L'istruttore aveva deciso di donare agli allievi un po' di tranquillità, qualche minuto per riprendere il fiato. Erna ne approfittò sedendosi a terra e rilassò la schiena contro il muro. Dopo aver recuperato qualche respiro lo sguardo circumnavigò la stanza per depositarsi all'angolo opposto. La nanerottola forzuta e Mikasa aveva attirato la sua attenzione. Erano lì in piedi, chiacchieravano guardandosi negli occhi poi Annie portò le punte delle dita in avanti accarezzando il braccio scoperto di Mikasa, quest'ultima arretrò di qualche millimetro ed Annie sorrise, anche Erna non riuscì a trattenerlo. La sorella non amava esporre pubblicamente i suoi sentimenti,di conseguenza non amava effettuare effusioni dinnanzi a un pubblico. Erano adorabili.
Una certa invidia nacque in lei: non desiderava testare sulla pelle quell'amore genuino, ma voleva impadronirsi delle loro ferme femminilità. Non indossavano abiti scollati o gonne scosciate, però erano donne ed erano fiere di esserlo,lo mostravano con quelle timide carezze. Si piacevano così come erano

sarebbe bello essere come loro.

<< Ciao >> una voce squillante trapanò i suo timpano, si voltò ritrovandosi faccia a faccia con due occhi gentili. Sorrise ricambiando il saluto
<< Ti vedo pensierosa, va tutto bene? >> si accomodò al suo fianco
<< Sì, stavo solo pensando >>
<< E' successo qualcosa di nuovo? >>
Rifletté, sì una cosa nuova era successa, aveva conosciuto Levi il proprietario della voce dei suoi sogni anche se in verità non ne era affatto sicura al cento per cento, magari era solamente una baggianata creata dalla sua testa bacata.
<< No, solite cazzate, tu? Mi sembri allegro >> deviò il discorso e sorrise nel sentire parlare Armin di un nuovo libro acquistato. Armin e i libri, erano due concetti indissolubili, era una persona curiosa, questa inclinazione non poteva essere in alcun modo relazionata al misero pettegolezzo, poteva essere definita come una “curiosità intellettuale”: amava leggere, tali volte riprendeva tanti volumi che trattavano lo stesso argomento solo per osservare e studiare le cose attraverso il punto di vista dei diversi autori. L'amico amava anche ascoltare le persone: senza mai giudicare, anzi con una calma razionale, si cimentava nel punto di vista altrui e s'azzardava a porre un consiglio solamente se veniva richiesto.
Con lui si sentiva libera di parlare, era veramente un ottimo amico, il migliore che si potesse desiderare.

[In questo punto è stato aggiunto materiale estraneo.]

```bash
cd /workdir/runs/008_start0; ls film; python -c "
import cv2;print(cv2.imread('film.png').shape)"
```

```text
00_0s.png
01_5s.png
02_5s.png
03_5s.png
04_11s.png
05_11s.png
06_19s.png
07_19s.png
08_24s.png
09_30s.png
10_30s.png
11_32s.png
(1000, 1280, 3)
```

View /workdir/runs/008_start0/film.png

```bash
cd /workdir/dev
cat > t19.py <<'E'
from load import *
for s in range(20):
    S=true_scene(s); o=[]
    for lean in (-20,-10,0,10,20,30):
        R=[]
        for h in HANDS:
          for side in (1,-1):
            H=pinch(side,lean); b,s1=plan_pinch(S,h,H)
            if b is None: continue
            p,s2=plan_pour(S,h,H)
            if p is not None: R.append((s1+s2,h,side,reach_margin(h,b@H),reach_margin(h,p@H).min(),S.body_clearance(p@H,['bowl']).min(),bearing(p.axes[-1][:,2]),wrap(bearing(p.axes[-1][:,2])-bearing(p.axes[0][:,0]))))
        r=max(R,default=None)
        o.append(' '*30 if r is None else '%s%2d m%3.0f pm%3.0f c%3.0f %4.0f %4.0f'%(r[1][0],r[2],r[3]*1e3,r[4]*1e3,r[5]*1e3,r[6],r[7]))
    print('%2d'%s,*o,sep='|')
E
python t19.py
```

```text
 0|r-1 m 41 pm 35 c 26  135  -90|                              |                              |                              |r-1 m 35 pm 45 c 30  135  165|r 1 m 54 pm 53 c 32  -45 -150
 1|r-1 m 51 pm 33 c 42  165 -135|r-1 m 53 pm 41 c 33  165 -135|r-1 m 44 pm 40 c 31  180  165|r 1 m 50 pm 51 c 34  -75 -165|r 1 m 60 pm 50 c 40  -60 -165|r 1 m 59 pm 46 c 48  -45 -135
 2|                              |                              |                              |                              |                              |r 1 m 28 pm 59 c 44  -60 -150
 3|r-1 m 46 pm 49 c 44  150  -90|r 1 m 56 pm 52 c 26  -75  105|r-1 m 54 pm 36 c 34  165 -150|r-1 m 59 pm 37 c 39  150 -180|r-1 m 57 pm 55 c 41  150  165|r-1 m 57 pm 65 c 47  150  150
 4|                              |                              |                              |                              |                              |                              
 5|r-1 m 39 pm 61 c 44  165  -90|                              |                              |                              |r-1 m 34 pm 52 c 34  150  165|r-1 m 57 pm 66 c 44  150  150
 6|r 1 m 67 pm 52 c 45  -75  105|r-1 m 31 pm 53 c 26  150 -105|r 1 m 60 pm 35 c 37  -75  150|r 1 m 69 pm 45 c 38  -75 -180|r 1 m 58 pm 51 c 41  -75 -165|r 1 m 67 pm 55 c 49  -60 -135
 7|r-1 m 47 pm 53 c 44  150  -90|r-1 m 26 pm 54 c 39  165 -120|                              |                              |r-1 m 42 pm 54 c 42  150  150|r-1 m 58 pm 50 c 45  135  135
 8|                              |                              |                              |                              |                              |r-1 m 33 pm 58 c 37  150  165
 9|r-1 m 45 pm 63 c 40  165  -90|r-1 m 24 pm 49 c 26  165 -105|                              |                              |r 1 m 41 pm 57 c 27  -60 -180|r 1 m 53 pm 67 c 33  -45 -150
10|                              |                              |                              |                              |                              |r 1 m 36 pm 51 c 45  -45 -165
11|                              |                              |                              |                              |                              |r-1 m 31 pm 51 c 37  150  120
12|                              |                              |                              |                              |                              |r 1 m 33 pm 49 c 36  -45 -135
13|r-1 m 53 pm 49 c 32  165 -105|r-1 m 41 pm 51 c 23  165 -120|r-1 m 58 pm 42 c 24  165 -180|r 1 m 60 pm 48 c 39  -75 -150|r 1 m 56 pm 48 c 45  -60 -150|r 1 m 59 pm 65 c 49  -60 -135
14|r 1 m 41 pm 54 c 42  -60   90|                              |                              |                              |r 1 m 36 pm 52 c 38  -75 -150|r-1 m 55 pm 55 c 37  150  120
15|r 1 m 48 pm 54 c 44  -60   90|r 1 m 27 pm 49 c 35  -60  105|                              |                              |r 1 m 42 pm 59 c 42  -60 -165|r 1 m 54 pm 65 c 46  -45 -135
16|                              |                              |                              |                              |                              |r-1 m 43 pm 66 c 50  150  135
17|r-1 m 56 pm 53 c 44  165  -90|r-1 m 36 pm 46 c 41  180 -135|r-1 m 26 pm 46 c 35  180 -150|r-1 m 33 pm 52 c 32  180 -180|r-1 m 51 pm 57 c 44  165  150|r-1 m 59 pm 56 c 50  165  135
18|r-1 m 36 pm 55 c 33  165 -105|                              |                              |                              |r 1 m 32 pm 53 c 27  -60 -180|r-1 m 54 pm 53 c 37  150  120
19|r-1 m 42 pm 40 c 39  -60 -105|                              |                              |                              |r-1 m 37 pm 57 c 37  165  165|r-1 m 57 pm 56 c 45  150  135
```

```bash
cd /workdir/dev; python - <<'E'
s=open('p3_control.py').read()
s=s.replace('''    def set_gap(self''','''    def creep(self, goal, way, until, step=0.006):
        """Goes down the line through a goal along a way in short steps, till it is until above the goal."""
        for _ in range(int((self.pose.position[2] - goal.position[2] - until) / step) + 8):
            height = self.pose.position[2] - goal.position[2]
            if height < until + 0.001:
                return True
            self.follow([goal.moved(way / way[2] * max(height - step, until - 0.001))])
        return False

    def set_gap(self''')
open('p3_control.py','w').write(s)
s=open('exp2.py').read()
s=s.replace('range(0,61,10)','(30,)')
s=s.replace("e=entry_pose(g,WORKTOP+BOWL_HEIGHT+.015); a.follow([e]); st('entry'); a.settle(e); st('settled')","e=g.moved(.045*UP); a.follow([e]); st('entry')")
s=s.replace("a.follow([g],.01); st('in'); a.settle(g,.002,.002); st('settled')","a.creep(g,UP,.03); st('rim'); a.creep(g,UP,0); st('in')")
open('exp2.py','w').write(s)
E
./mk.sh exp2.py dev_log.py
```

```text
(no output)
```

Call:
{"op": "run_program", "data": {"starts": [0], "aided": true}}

Nonostante tutte queste qualità, Erna decise di tenere segreto l'incontro con Levi. La situazione in cui stava viaggiando non era delineata, si parlava di sogni, sensazioni e disagi e poi c'era Levi. Beh, lui era reale però non voleva dichiarare la sua esistenza, per il momento preferiva tenerlo chiuso nella sua testolina.
<< Riposo finito! >> la voce grossa dell'istruttore interruppe la conversazione.
<< Mi sa che questa volta ci affronteremo noi due >> disse Erna porgendo il braccio all'amico che afferrò per levarsi in piedi.
<< Ok, ma vacci piano >> sorrise ben conoscendo il temperamento della ragazza



. *** .


Levi aveva deciso di dedicare quel sabato pomeriggio alla tranquillità, così si rifugiò nel suo locale preferito, l'unica sala da the della città. Era un luogo sobrio e pulito, perennemente silenzioso poiché i clienti erano persone che si recavano lì solamente per la pace oltre che per sorseggiare un buon the. In poche parole era il luogo ideale per riflettere e lasciare correre via i pensieri, difatti il silenzio veniva spezzato unicamente dallo scorrere della pagine dei quotidiani, da qualche cucchiaino e da lievi passi. La biblioteca in confronto era paragonabile a un chiassoso concerto rock.
Levi sfogliava le pagine del quotidiano poi irritato lo ripiegò con un certo nervosismo ponendolo accanto alla tazza fumante. Non lo stava leggendo davvero, ci aveva provato ma le lettere si sovrapponevano per poi rincorrersi e alla fine in testa si disegnava una sola parola chiara e ben delineata, Eren.
Lo sapeva, quella ragazza dai lineamenti dolci e delicati si chiamava Erna, eppure qualcosa gli sfuggiva, aveva già visto quegli occhi verdi dalle sfumature serpentine, erano familiari ed era certo di averli visualizzati addosso a qualcuno, propriamente addosso a Eren. Ed ecco il dilemma: se quella ragazza era Erna, allora perchè diamine continuava ad associarla al nome Eren? Chi diamine era Eren?
Le domande si rincorrevano con la velocità di un cane che tenta di mordere la propria coda.
Nervose tamburellarono le dita sul tavolo, Levi era un uomo avezzo al pensiero logico, gli era ruisultato molto utile per risolvere i problemi e ritrovare una soluzione pratica e veloce. Ma in quel caso sembrava inutile, anzi più tentava più domande si costruivano, s'addossavano l'una sopra rendendolo sempre più confuso.
Lo sguardo scivolò verso la vetrata che mostrava passanti carichi di buste. Si movimentavano avanti e indietro nel tumulto di quella piccola città. Vedeva volti felici, altri annoiati, altri ancora contratti dalla fretta. Volti anonimi si dimenavano nelle strade tutti racchiusi nei propri stati d'animo, e poi dalla calca sbucarono due occhi che erano al centro dei suoi pensieri. Con lo sguardo seguì la piccola nuca castana.


. *** .


La mano bronzea correva lungo abiti dai colori sgargianti. Rosso, giallo, rosa, blu, stampe floreali, cagnolini e gattini. Li guardava eppure non sentiva alcuna attrazione verso quei capi, non si sarebbe provata neppure un abito. Sospirò chiedendosi il motivo per cui si costringeva a visitare quei dannati negozi spumeggianti. Pensava che magari, guardando quei tessuti sgargianti, le sarebbe venuta voglia di essere femmina, o perlomeno di comportarsi come tale. Magari avrebbe comprato un abito e poi avrebbe indossato il mascara, poi la cipria e magari sboccerà l'idea di baciare un ragazzo.
Innalzò il capo e lo sguardo vaneggiò lungo i capi ma assieme ad essi rientrarono dei volti accigliati.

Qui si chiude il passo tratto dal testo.